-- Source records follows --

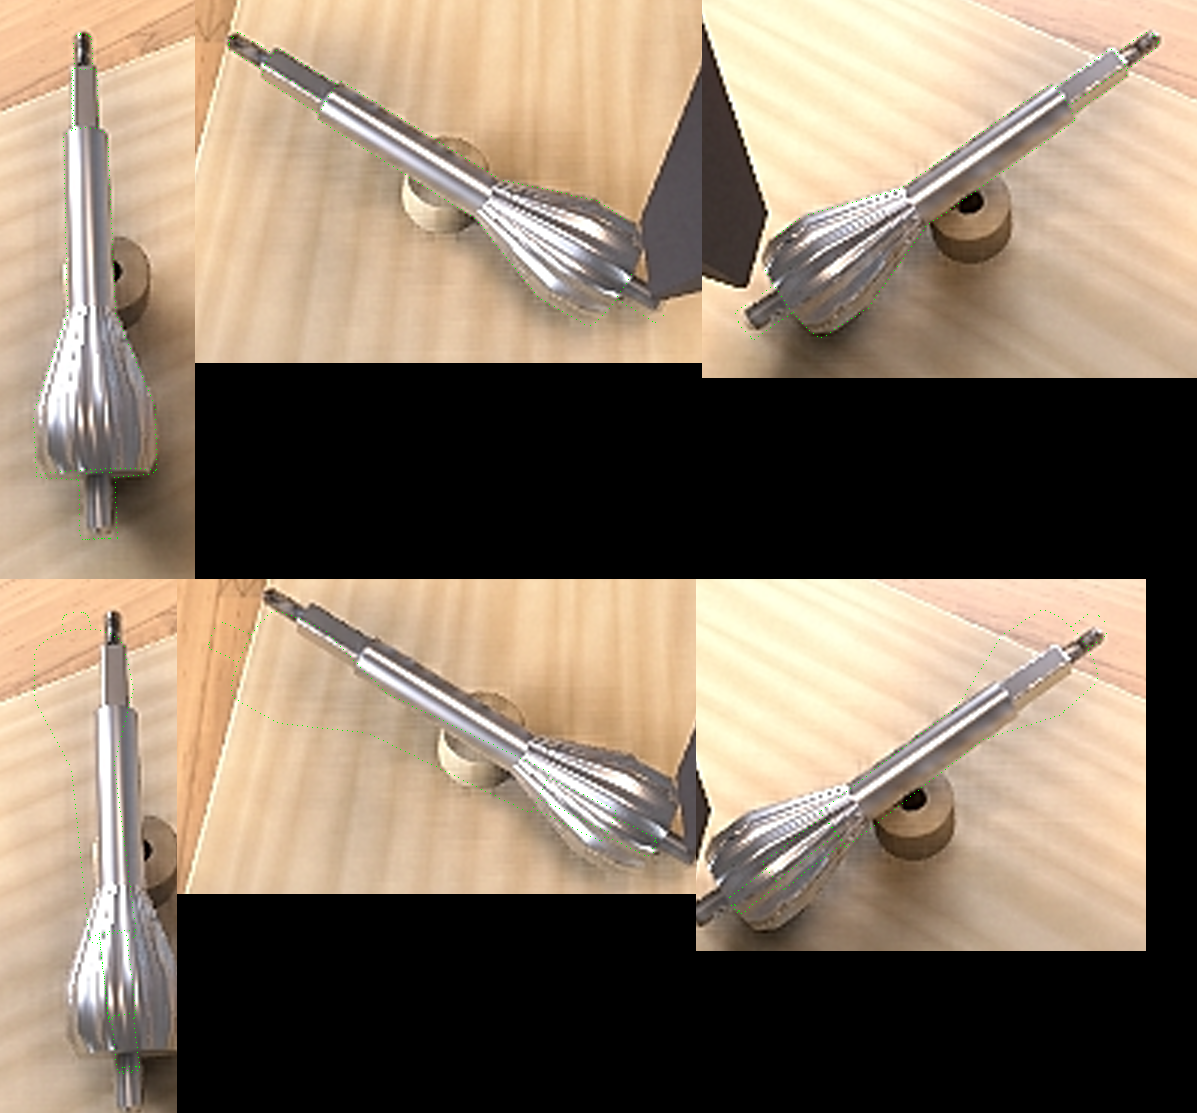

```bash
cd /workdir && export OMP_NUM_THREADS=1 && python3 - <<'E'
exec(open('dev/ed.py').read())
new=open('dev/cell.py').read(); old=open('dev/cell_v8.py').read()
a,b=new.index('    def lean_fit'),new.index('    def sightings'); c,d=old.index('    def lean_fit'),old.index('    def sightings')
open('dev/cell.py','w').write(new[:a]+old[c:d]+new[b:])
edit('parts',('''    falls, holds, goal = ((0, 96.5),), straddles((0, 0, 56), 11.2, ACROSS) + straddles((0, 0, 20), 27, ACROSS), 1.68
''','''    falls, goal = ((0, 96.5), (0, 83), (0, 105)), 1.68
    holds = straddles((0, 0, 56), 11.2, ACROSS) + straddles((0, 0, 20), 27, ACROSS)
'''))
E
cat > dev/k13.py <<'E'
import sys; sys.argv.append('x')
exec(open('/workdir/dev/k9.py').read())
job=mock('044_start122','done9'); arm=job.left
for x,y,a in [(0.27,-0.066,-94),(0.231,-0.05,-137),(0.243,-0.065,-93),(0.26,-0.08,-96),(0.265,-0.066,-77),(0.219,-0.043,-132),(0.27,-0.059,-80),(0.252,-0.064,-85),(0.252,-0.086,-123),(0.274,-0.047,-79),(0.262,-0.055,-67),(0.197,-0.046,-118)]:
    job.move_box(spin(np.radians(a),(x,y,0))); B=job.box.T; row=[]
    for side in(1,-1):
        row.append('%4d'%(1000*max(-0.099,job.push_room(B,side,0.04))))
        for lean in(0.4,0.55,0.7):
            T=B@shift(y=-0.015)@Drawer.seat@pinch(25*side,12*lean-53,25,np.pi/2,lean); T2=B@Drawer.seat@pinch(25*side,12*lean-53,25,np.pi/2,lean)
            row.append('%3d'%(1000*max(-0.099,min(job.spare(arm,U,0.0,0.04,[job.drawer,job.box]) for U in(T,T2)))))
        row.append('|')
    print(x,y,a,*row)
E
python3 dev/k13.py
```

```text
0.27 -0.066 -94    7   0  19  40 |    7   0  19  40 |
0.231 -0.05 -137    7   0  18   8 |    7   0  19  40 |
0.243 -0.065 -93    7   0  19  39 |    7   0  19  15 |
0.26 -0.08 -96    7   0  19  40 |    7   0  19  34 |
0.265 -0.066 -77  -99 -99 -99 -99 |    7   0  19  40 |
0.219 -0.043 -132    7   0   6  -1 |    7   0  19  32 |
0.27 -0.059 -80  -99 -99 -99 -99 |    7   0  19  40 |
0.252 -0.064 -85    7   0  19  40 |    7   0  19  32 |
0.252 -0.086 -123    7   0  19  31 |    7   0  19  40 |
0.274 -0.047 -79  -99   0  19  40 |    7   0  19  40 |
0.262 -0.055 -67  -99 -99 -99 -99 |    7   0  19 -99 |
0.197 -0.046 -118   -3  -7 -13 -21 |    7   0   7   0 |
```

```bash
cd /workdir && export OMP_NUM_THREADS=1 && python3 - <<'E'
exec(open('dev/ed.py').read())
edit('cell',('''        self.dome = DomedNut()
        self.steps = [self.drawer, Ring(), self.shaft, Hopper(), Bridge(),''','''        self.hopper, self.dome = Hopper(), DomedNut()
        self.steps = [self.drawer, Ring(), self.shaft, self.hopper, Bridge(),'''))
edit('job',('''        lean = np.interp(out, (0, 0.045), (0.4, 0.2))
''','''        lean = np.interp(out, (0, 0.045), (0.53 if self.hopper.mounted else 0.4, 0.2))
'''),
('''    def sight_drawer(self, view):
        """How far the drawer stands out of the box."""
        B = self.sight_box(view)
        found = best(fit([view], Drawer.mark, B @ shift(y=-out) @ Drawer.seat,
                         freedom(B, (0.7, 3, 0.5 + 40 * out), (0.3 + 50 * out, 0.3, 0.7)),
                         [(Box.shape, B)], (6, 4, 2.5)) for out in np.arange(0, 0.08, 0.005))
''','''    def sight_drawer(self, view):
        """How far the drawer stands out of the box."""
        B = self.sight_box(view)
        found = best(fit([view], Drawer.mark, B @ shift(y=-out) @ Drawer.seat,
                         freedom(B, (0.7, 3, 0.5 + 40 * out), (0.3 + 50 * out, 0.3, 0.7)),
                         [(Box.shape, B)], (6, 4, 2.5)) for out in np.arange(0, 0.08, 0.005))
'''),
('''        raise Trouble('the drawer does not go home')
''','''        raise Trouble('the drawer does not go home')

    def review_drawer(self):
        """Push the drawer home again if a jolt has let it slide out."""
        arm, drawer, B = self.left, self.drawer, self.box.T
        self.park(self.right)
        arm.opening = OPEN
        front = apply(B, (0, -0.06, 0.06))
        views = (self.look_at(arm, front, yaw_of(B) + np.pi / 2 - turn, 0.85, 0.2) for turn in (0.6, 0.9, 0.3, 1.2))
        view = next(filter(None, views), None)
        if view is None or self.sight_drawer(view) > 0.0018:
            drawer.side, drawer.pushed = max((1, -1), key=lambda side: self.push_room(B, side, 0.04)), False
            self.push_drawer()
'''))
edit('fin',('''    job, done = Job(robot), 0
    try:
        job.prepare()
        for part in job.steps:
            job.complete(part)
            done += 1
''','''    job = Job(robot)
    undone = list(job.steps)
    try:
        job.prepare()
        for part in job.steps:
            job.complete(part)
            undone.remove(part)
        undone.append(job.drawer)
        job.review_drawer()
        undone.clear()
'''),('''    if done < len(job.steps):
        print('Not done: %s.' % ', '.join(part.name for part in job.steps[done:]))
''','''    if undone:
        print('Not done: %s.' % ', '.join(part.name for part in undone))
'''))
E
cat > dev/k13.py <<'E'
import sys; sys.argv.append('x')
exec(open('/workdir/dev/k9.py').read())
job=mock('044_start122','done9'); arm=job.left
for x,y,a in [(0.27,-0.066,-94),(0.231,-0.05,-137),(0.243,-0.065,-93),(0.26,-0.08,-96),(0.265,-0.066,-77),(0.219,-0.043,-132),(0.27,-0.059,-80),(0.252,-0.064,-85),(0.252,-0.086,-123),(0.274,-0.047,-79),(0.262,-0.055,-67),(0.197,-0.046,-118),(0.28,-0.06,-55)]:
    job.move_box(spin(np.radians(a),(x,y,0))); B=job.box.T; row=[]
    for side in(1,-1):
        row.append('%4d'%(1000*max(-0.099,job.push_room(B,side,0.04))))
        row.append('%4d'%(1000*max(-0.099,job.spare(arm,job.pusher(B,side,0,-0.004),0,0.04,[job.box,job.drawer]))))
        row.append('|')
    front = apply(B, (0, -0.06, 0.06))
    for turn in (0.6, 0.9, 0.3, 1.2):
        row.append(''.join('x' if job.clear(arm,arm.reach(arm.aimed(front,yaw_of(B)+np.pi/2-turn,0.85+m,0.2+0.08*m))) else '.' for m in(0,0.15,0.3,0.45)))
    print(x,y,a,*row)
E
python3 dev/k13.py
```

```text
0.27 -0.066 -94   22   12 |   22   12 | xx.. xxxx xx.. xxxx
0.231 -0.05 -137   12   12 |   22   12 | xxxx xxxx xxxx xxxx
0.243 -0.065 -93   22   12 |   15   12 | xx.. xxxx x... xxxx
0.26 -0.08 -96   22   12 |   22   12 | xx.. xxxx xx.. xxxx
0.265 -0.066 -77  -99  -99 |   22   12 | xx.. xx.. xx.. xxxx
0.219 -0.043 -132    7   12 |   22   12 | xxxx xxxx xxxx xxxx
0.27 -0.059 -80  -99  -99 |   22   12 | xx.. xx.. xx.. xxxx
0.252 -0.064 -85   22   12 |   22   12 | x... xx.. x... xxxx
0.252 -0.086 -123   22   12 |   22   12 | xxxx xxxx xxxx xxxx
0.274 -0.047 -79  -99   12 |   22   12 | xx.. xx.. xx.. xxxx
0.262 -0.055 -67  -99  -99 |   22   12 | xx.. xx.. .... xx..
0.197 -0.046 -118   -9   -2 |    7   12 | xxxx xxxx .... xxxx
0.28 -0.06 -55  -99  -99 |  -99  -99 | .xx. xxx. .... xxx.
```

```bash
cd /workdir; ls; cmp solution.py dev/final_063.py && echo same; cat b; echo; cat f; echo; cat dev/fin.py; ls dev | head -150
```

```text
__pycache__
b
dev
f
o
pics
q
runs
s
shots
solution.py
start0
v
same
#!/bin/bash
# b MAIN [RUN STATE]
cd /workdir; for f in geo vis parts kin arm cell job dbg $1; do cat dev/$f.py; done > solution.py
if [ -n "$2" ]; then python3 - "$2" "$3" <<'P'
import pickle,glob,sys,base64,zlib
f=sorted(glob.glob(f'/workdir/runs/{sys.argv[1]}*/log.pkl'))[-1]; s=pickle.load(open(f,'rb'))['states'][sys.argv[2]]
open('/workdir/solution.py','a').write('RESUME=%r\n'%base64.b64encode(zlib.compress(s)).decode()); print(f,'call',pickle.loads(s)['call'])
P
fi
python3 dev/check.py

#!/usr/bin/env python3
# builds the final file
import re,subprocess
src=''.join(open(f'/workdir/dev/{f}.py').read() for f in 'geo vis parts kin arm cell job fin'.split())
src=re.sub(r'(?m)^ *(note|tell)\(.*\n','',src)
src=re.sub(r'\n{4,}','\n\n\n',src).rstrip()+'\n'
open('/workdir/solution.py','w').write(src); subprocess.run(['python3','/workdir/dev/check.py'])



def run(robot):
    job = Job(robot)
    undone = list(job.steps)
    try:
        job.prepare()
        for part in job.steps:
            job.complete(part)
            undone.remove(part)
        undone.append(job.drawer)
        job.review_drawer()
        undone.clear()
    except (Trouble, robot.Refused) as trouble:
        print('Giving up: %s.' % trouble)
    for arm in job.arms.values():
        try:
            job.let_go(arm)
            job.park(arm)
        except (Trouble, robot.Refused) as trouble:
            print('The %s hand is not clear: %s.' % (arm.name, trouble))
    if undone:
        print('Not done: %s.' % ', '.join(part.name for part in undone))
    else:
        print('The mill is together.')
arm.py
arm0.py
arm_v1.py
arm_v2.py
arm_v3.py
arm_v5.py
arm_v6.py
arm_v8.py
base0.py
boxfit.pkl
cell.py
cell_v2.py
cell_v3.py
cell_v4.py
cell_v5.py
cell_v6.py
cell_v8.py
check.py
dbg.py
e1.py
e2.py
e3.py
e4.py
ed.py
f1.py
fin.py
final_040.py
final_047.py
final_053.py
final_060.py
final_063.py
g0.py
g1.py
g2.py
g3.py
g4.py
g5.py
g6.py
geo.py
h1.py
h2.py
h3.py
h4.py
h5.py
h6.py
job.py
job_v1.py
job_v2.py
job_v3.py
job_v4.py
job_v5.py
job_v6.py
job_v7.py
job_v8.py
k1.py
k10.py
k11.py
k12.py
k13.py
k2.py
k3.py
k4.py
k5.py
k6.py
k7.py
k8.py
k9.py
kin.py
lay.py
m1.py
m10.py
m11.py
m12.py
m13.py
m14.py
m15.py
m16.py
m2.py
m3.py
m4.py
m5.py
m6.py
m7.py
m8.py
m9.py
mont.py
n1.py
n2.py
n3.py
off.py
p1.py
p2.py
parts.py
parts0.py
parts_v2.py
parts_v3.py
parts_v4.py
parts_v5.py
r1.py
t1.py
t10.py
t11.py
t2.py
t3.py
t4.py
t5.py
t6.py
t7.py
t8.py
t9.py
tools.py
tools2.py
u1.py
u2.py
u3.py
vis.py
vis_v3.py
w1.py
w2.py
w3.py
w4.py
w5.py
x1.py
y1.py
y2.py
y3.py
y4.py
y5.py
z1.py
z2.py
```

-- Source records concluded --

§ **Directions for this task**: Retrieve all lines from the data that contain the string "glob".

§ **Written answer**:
import pickle,glob,sys,base64,zlib
f=sorted(glob.glob(f'/workdir/runs/{sys.argv[1]}*/log.pkl'))[-1]; s=pickle.load(open(f,'rb'))['states'][sys.argv[2]]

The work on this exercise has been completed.